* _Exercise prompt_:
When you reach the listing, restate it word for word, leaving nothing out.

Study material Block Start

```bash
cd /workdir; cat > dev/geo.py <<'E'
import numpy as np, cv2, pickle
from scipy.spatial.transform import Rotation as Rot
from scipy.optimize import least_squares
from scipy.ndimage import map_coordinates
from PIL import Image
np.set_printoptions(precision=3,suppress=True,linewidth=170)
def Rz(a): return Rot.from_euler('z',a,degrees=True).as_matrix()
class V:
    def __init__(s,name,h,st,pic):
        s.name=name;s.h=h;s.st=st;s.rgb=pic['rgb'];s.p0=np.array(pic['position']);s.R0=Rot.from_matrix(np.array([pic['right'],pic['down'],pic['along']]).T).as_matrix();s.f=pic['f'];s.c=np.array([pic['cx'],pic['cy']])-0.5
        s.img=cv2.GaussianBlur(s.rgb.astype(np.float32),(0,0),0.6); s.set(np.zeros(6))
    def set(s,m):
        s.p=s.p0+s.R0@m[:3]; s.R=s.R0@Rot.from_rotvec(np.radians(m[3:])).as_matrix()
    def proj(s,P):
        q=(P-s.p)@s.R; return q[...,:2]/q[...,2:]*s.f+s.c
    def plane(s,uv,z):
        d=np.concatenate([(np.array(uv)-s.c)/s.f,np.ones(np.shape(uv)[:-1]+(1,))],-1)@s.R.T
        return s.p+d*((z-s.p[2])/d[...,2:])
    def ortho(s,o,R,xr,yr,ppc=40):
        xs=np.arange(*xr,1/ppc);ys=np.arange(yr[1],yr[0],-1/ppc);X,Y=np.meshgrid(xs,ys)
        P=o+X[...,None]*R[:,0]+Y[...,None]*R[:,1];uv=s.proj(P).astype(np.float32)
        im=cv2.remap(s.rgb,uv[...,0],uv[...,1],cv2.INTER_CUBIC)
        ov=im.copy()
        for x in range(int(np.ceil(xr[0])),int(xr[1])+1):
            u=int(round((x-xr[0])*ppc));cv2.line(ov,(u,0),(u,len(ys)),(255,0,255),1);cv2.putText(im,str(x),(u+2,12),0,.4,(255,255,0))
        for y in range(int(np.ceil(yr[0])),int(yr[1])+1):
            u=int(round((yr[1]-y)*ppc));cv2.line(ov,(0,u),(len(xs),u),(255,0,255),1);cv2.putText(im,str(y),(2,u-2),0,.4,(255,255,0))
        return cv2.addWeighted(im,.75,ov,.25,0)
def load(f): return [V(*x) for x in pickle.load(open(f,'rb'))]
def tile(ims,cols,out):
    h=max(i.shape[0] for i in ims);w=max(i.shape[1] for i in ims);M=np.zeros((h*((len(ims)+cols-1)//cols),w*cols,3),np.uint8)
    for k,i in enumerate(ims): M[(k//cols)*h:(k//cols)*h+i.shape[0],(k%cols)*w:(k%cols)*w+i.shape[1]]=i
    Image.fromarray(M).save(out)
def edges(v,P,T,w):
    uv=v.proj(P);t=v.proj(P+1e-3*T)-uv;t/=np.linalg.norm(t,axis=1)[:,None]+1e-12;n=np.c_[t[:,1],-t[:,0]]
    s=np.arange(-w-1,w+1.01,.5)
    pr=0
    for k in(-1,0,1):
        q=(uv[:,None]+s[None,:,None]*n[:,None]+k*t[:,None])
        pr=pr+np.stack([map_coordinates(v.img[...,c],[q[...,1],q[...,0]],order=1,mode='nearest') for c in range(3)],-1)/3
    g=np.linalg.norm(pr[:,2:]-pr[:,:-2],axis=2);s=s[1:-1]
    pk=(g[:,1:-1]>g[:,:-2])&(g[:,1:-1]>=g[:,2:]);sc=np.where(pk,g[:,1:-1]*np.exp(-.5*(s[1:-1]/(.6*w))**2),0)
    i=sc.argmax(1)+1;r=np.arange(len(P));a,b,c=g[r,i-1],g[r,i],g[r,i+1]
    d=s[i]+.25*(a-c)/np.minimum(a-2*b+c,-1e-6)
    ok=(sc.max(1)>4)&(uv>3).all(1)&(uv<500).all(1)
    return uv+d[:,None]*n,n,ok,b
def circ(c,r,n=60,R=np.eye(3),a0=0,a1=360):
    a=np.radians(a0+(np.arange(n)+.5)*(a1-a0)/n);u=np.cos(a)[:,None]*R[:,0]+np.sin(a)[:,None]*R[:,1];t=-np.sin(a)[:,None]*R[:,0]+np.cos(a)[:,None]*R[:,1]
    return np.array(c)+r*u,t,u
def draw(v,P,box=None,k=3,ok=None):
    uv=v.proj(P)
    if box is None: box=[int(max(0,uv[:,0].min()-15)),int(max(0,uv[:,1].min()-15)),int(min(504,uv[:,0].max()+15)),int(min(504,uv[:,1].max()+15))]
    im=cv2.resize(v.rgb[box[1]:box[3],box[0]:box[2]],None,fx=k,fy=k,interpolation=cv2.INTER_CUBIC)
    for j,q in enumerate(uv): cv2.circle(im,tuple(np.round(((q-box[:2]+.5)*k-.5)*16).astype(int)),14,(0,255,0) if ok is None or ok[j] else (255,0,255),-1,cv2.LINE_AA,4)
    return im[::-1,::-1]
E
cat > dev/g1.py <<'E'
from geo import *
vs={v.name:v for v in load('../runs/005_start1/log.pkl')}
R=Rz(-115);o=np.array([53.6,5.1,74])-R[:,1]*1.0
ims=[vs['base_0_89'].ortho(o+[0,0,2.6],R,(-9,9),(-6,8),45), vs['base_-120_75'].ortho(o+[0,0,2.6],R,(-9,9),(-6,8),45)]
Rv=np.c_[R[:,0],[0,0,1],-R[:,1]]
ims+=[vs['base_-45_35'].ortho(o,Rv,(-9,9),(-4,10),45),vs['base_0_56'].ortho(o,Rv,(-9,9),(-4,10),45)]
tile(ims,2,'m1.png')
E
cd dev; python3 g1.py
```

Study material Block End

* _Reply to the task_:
```bash
cd /workdir; cat > dev/geo.py <<'E'
import numpy as np, cv2, pickle
from scipy.spatial.transform import Rotation as Rot
from scipy.optimize import least_squares
from scipy.ndimage import map_coordinates
from PIL import Image
np.set_printoptions(precision=3,suppress=True,linewidth=170)
def Rz(a): return Rot.from_euler('z',a,degrees=True).as_matrix()
class V:
    def __init__(s,name,h,st,pic):
        s.name=name;s.h=h;s.st=st;s.rgb=pic['rgb'];s.p0=np.array(pic['position']);s.R0=Rot.from_matrix(np.array([pic['right'],pic['down'],pic['along']]).T).as_matrix();s.f=pic['f'];s.c=np.array([pic['cx'],pic['cy']])-0.5
        s.img=cv2.GaussianBlur(s.rgb.astype(np.float32),(0,0),0.6); s.set(np.zeros(6))
    def set(s,m):
        s.p=s.p0+s.R0@m[:3]; s.R=s.R0@Rot.from_rotvec(np.radians(m[3:])).as_matrix()
    def proj(s,P):
        q=(P-s.p)@s.R; return q[...,:2]/q[...,2:]*s.f+s.c
    def plane(s,uv,z):
        d=np.concatenate([(np.array(uv)-s.c)/s.f,np.ones(np.shape(uv)[:-1]+(1,))],-1)@s.R.T
        return s.p+d*((z-s.p[2])/d[...,2:])
    def ortho(s,o,R,xr,yr,ppc=40):
        xs=np.arange(*xr,1/ppc);ys=np.arange(yr[1],yr[0],-1/ppc);X,Y=np.meshgrid(xs,ys)
        P=o+X[...,None]*R[:,0]+Y[...,None]*R[:,1];uv=s.proj(P).astype(np.float32)
        im=cv2.remap(s.rgb,uv[...,0],uv[...,1],cv2.INTER_CUBIC)
        ov=im.copy()
        for x in range(int(np.ceil(xr[0])),int(xr[1])+1):
            u=int(round((x-xr[0])*ppc));cv2.line(ov,(u,0),(u,len(ys)),(255,0,255),1);cv2.putText(im,str(x),(u+2,12),0,.4,(255,255,0))
        for y in range(int(np.ceil(yr[0])),int(yr[1])+1):
            u=int(round((yr[1]-y)*ppc));cv2.line(ov,(0,u),(len(xs),u),(255,0,255),1);cv2.putText(im,str(y),(2,u-2),0,.4,(255,255,0))
        return cv2.addWeighted(im,.75,ov,.25,0)
def load(f): return [V(*x) for x in pickle.load(open(f,'rb'))]
def tile(ims,cols,out):
    h=max(i.shape[0] for i in ims);w=max(i.shape[1] for i in ims);M=np.zeros((h*((len(ims)+cols-1)//cols),w*cols,3),np.uint8)
    for k,i in enumerate(ims): M[(k//cols)*h:(k//cols)*h+i.shape[0],(k%cols)*w:(k%cols)*w+i.shape[1]]=i
    Image.fromarray(M).save(out)
def edges(v,P,T,w):
    uv=v.proj(P);t=v.proj(P+1e-3*T)-uv;t/=np.linalg.norm(t,axis=1)[:,None]+1e-12;n=np.c_[t[:,1],-t[:,0]]
    s=np.arange(-w-1,w+1.01,.5)
    pr=0
    for k in(-1,0,1):
        q=(uv[:,None]+s[None,:,None]*n[:,None]+k*t[:,None])
        pr=pr+np.stack([map_coordinates(v.img[...,c],[q[...,1],q[...,0]],order=1,mode='nearest') for c in range(3)],-1)/3
    g=np.linalg.norm(pr[:,2:]-pr[:,:-2],axis=2);s=s[1:-1]
    pk=(g[:,1:-1]>g[:,:-2])&(g[:,1:-1]>=g[:,2:]);sc=np.where(pk,g[:,1:-1]*np.exp(-.5*(s[1:-1]/(.6*w))**2),0)
    i=sc.argmax(1)+1;r=np.arange(len(P));a,b,c=g[r,i-1],g[r,i],g[r,i+1]
    d=s[i]+.25*(a-c)/np.minimum(a-2*b+c,-1e-6)
    ok=(sc.max(1)>4)&(uv>3).all(1)&(uv<500).all(1)
    return uv+d[:,None]*n,n,ok,b
def circ(c,r,n=60,R=np.eye(3),a0=0,a1=360):
    a=np.radians(a0+(np.arange(n)+.5)*(a1-a0)/n);u=np.cos(a)[:,None]*R[:,0]+np.sin(a)[:,None]*R[:,1];t=-np.sin(a)[:,None]*R[:,0]+np.cos(a)[:,None]*R[:,1]
    return np.array(c)+r*u,t,u
def draw(v,P,box=None,k=3,ok=None):
    uv=v.proj(P)
    if box is None: box=[int(max(0,uv[:,0].min()-15)),int(max(0,uv[:,1].min()-15)),int(min(504,uv[:,0].max()+15)),int(min(504,uv[:,1].max()+15))]
    im=cv2.resize(v.rgb[box[1]:box[3],box[0]:box[2]],None,fx=k,fy=k,interpolation=cv2.INTER_CUBIC)
    for j,q in enumerate(uv): cv2.circle(im,tuple(np.round(((q-box[:2]+.5)*k-.5)*16).astype(int)),14,(0,255,0) if ok is None or ok[j] else (255,0,255),-1,cv2.LINE_AA,4)
    return im[::-1,::-1]
E
cat > dev/g1.py <<'E'
from geo import *
vs={v.name:v for v in load('../runs/005_start1/log.pkl')}
R=Rz(-115);o=np.array([53.6,5.1,74])-R[:,1]*1.0
ims=[vs['base_0_89'].ortho(o+[0,0,2.6],R,(-9,9),(-6,8),45), vs['base_-120_75'].ortho(o+[0,0,2.6],R,(-9,9),(-6,8),45)]
Rv=np.c_[R[:,0],[0,0,1],-R[:,1]]
ims+=[vs['base_-45_35'].ortho(o,Rv,(-9,9),(-4,10),45),vs['base_0_56'].ortho(o,Rv,(-9,9),(-4,10),45)]
tile(ims,2,'m1.png')
E
cd dev; python3 g1.py
```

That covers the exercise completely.